From a Food Moment to Moment-um

Insight

(Photo credit: Rocío Lower / Bezos Earth Fund)

I recently joined over 200 people at the Climate School and the University of Columbia, NYC, for Clim-Eat’s INNOV-EAT Expedition. At its heart, the event was a celebration of innovation. It involved taking a look at some of the exciting work going on within the food system to make it more sustainable and climate-smart.

This is right up my street. I’m a firm believer that efforts to tackle climate change and conserve nature will fail if they don’t take into account the impact of food and the food system. The food system is already the second-largest source of greenhouse gas emissions globally. With the world population set to reach 10 billion by 2050, food-related emissions are likely to rise significantly, and pressure to expand agriculture into wild spaces is also likely to intensify.

As director of the future of food at the Bezos Earth fund, part of my role is to find ways to nurture food systems innovations to try to tackle these problems.
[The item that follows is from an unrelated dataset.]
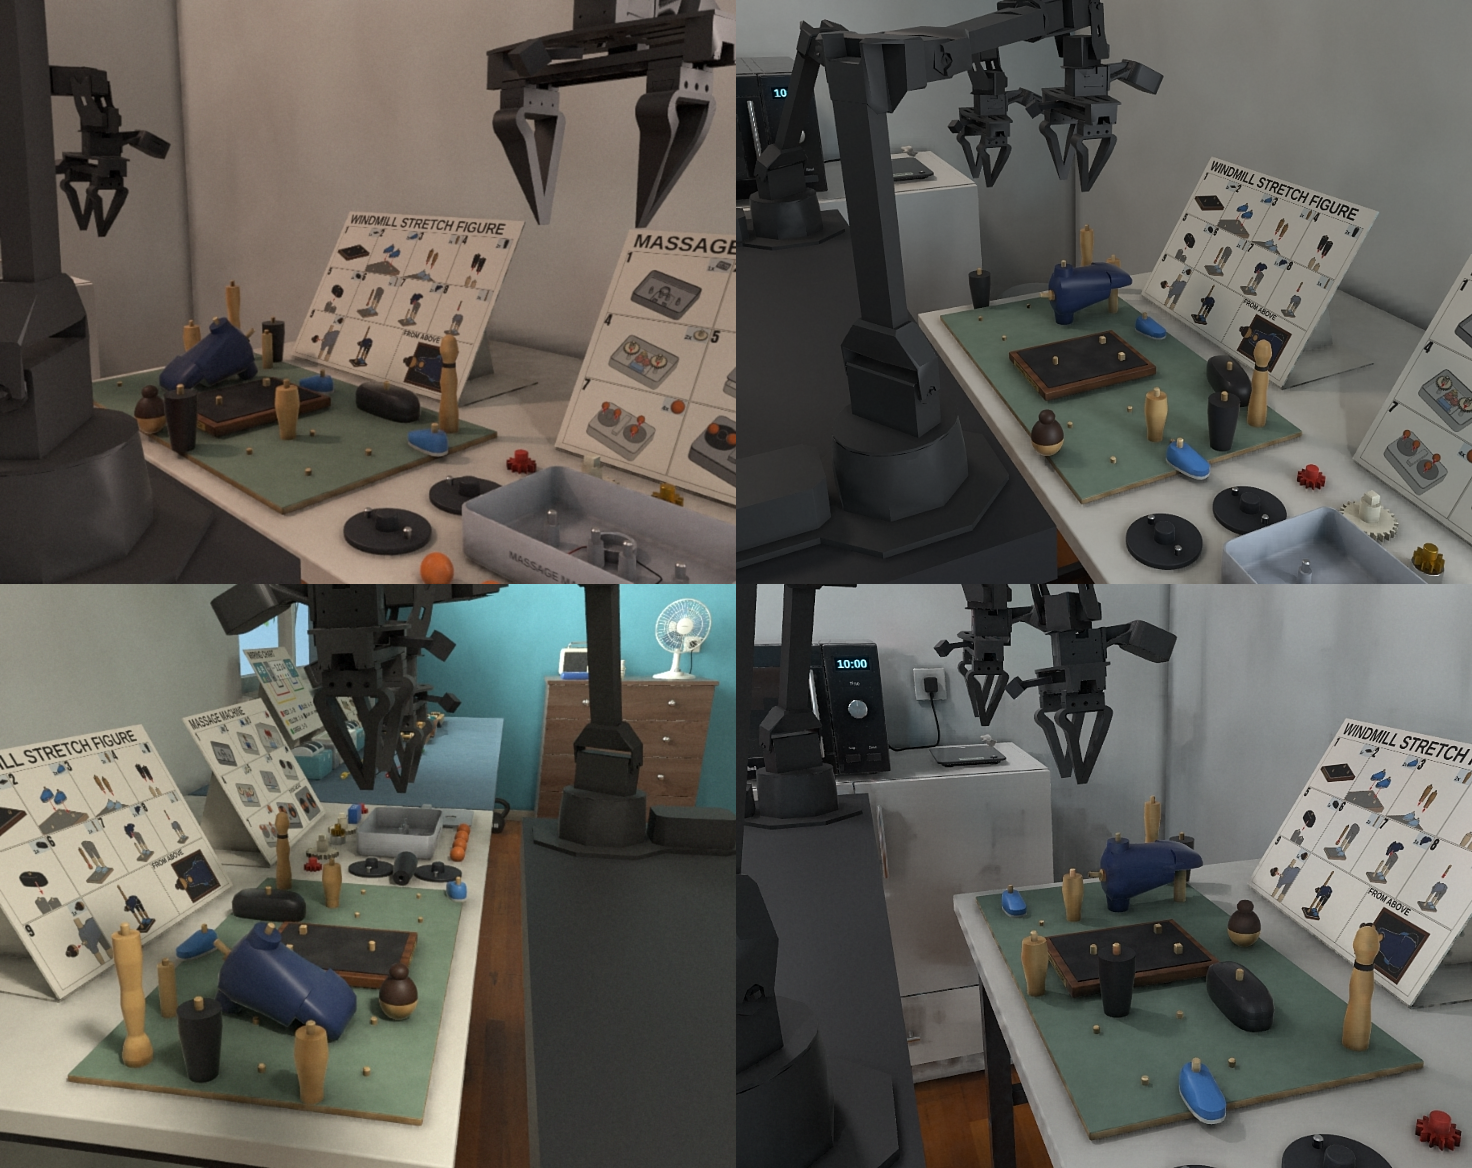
That means taking risks, making bold bets, and encouraging other investors and disruptors to do the same.

The INNOV-EAT Expedition did just that. It lifted the lid on how the scientific community is responding to the need to bring food production, consumption and distribution back within planetary boundaries.

Innovations discussed included supercharging food crops to produce higher yields via enhanced photosynthetic efficiency and developing shade-tolerance so that heat-sensitive crops can be grown out of the glare of the sun. It also looked at reducing methane emissions by re-engineering the gut microbiomes of cattle, and using a plasma reactor to synthesize ammonia, a key plant nutrient. Yes, you read that correctly, a plasma reactor!

(Photo credit: Rocío Lower / Bezos Earth Fund)

While these are all exciting innovations that target specific weaknesses in the current food system, they won’t all be relevant, appropriate, affordable, or acceptable everywhere. In other words, none of them will be a silver bullet. And they’re not supposed to be.

Instead, each will play a role in the broader “innovation ecosystem” - the huge range of new ideas that is continually being developed, tested, refined and deployed in response to specific challenges. Rather than single interventions, it’s the totality of innovations that will produce the results we need. The food system is such a large and complex beast that I believe this is the only way to do it.

Getting there means we need to challenge the status quo. For example, tweaks to agricultural management that are achingly slow to produce little more than underwhelming results will no longer cut the mustard. Climate change and habitat destruction aren’t waiting for us; we need to catch up. Only a wide spread of bold bets will get us there.

Of course, this also means there will be difficult conversations ahead – not just for donors and investors, but society-wide. We need new thinking, new innovations, new policies and new investments. We need to have serious and open discussions about controversial issues such as diets, animal sourced foods and alternatives to it, fertilizer use, GMOs and certain models of industrial farming. When it comes to discussing the future of food, nothing should be off the table.

(Photo credit: Rocío Lower / Bezos Earth Fund)

If that sounds daunting, it shouldn’t be. Look at how the world of food systems and climate change has itself transformed in the last decade: Ten years ago, food issues were on the sidelines of global discussions about tackling climate change. Now, food is on the agenda of the climate change community and vice versa. That’s a huge shift in perception, public opinion and behavior, and it creates an environment in which innovations and new ways of thinking can flourish.

As all eyes now turn to COP28 in Dubai later in the year, we want to turn moments like the INNOV-EAT Expedition into momentum, and use them to raise our ambitions and, along with them, the prospect of a sustainable food future.